TERMINATION OF CONTRACT/SUSPENSION OF PERFORMANCE: This contract shall be terminated only upon mutual agreement of the parties. Hermanson
Company may suspend its performance in the event of any of the following:
(1) Any act of the Purchaser or his/her agents, which prevents or inhibits Hermanson Company from timely performing its obligation under this Agreement.
(2) For the reasons specified above under Delays/Damages.
(3) If the Purchaser files a petition in bankruptcy, whether voluntary or involuntary, makes an assignment for the benefit of creditors or has a receiver appointed, or
does any act inconsistent, or which may impair the Purchaser's ability to perform this contract Hermanson Company may suspend performance of its obligation under
this Agreement until such time as 1) this Agreement is assumed by the Trustee in bankruptcy and/or 2) Hermanson Company is provided adequate assurance of future
performance Hermanson Company is not responsible for any damages, whether direct, proximately caused, incidental, consequential or otherwise as a result of
Hermanson Company suspension of performance hereunder.

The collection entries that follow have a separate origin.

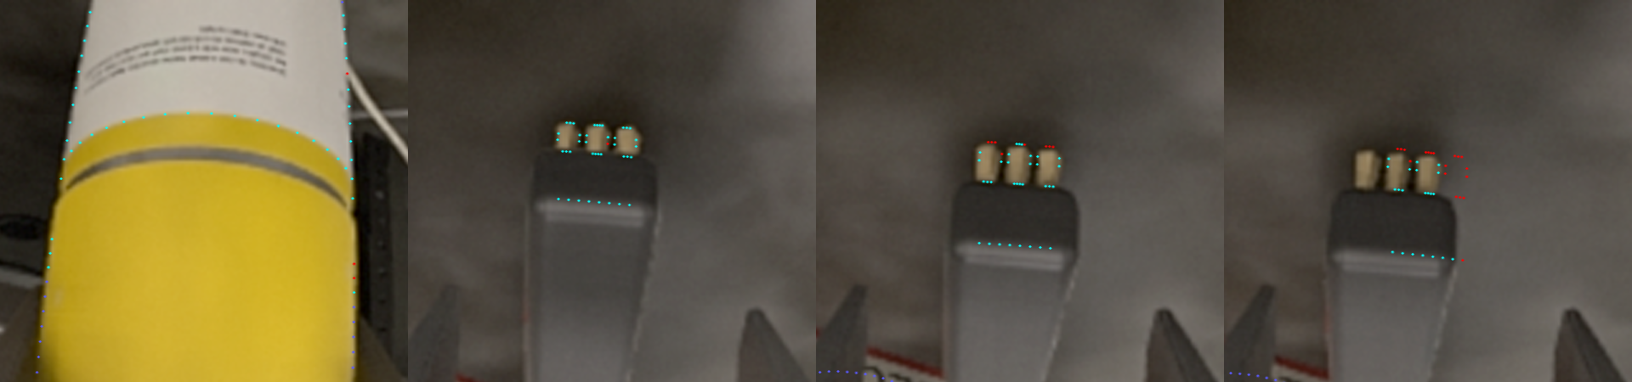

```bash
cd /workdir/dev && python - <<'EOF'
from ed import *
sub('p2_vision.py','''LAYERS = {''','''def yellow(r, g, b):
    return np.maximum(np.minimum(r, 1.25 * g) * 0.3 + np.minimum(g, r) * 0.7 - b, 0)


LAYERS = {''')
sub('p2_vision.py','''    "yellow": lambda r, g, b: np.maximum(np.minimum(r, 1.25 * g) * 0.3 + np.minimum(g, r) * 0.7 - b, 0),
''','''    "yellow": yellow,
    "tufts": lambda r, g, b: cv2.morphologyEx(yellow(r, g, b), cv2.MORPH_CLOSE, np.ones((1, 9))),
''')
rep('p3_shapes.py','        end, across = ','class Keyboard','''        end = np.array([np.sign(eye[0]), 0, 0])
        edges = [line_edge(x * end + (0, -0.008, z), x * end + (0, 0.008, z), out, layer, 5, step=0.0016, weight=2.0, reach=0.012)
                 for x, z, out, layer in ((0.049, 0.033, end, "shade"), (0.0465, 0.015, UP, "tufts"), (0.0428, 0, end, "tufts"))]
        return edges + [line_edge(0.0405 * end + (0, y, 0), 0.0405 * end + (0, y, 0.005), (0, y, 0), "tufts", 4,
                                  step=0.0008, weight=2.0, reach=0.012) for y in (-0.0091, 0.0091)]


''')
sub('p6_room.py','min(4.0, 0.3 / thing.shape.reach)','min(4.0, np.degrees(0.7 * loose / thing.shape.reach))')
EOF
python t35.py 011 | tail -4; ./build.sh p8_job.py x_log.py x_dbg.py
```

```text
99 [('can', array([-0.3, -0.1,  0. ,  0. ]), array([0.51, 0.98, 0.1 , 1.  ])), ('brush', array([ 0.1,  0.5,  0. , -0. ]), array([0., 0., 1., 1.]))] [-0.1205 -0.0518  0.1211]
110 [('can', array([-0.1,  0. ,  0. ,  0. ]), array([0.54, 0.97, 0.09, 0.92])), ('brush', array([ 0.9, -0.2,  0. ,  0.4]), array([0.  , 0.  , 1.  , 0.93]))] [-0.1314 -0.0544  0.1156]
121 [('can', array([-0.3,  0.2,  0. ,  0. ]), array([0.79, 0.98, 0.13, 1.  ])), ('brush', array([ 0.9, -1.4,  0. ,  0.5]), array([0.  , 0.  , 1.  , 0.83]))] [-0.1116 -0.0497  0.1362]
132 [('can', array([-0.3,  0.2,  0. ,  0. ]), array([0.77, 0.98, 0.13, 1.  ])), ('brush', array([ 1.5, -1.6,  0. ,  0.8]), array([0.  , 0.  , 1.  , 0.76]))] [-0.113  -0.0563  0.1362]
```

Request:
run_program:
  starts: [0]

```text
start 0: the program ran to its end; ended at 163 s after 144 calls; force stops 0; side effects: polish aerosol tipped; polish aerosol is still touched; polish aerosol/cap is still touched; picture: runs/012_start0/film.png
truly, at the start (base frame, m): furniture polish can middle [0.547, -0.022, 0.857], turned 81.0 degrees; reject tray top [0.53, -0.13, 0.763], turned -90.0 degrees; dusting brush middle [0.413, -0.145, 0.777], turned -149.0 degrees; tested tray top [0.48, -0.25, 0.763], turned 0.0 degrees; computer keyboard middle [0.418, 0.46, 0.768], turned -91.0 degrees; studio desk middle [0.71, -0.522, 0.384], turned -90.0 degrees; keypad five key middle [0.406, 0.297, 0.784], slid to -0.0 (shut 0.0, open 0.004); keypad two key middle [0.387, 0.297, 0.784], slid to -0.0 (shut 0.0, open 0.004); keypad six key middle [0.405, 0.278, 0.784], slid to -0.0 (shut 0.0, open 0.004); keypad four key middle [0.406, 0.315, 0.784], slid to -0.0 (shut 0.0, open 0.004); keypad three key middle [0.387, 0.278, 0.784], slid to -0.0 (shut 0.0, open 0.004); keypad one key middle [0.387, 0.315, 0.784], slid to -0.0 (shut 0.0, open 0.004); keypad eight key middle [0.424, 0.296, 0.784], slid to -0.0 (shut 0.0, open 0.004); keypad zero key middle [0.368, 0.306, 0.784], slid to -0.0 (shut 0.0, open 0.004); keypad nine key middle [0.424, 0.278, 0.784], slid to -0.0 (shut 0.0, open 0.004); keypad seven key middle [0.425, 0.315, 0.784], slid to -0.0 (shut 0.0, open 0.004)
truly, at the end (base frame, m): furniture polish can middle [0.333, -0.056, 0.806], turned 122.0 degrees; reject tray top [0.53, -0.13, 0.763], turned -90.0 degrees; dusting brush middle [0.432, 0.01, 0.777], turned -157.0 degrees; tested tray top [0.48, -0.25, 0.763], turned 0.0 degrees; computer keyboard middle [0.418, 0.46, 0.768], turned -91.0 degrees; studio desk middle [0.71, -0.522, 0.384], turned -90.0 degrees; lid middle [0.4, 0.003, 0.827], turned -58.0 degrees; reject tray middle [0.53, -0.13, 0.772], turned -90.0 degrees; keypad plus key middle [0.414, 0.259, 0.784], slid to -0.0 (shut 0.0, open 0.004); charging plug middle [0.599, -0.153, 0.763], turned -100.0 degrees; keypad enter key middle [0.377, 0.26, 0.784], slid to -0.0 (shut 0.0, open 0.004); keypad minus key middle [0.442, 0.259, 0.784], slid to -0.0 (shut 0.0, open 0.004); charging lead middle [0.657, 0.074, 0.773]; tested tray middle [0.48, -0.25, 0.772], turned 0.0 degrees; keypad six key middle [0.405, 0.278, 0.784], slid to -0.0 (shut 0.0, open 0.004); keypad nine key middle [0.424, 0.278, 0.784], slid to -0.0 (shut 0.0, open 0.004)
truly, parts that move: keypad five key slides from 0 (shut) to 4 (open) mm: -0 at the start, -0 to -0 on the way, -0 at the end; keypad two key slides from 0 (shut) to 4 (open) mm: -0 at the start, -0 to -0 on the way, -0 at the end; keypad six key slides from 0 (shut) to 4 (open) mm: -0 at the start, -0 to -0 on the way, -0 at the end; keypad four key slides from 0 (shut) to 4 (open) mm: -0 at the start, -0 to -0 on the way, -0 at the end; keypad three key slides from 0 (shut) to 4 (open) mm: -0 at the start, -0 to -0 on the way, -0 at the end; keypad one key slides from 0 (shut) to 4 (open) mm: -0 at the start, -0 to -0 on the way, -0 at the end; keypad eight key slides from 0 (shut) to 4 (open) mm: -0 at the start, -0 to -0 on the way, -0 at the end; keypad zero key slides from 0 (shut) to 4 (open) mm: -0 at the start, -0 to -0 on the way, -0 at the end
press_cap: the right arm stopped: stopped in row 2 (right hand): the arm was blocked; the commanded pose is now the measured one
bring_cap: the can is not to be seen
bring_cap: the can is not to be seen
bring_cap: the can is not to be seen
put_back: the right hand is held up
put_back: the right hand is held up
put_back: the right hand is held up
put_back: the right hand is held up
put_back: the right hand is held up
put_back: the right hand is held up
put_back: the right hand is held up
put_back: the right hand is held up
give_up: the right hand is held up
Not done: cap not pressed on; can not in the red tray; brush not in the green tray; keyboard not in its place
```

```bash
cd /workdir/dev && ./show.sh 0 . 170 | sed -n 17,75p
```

If performance cannot begin or continue within a reasonable time after suspension, Hermanson Company at its sole discretion may terminate this Agreement.
SUIT/ARBITRATION/ATTORNEY'S FEES: In the event of any dispute under this contract, either party may elect that this matter be submitted to binding arbitration in
Seattle, Washington, pursuant to the then-effective rules of the American Arbitration Association. In the event this matter is referred for collection, or if either party
retains an attorney for the purpose of arbitration or suit, the prevailing party shall be entitled its actual cost and attorney's fees, all cost of collection, including licenses,
collection agency fees and court costs, in addition to the amounts otherwise due. Venue and jurisdiction shall be laid in King County, Washington.
ENTIRE AGREEMENT: This represents the entire Agreement between the parties There are no other Agreements or promises that are not contained on either the
front or backside of this Agreement.
NOTICE TO CUSTOMER: This contractor is registered with the State of Washington. registration number HERMACL005BJ as general/specialty contractor and has
posted with the state a bond or cash deposit of $12,000 for the purpose of satisfying claims against the contractor for negligent or improper work or breach of contract
in the conduct of the contractor's business. This bond or cash deposit may not be sufficient to cover a claim that might arise for the work under your contract. If any
supplier of materials used in your construction project or any employee of the contractor or subcontractor is not paid by the contractor or subcontractor, your property
may be liened to force payment. If you wish additional protection you may request the contractor provide you with further information about lien release documents.
General information is also available from the Department of Labor and Industries.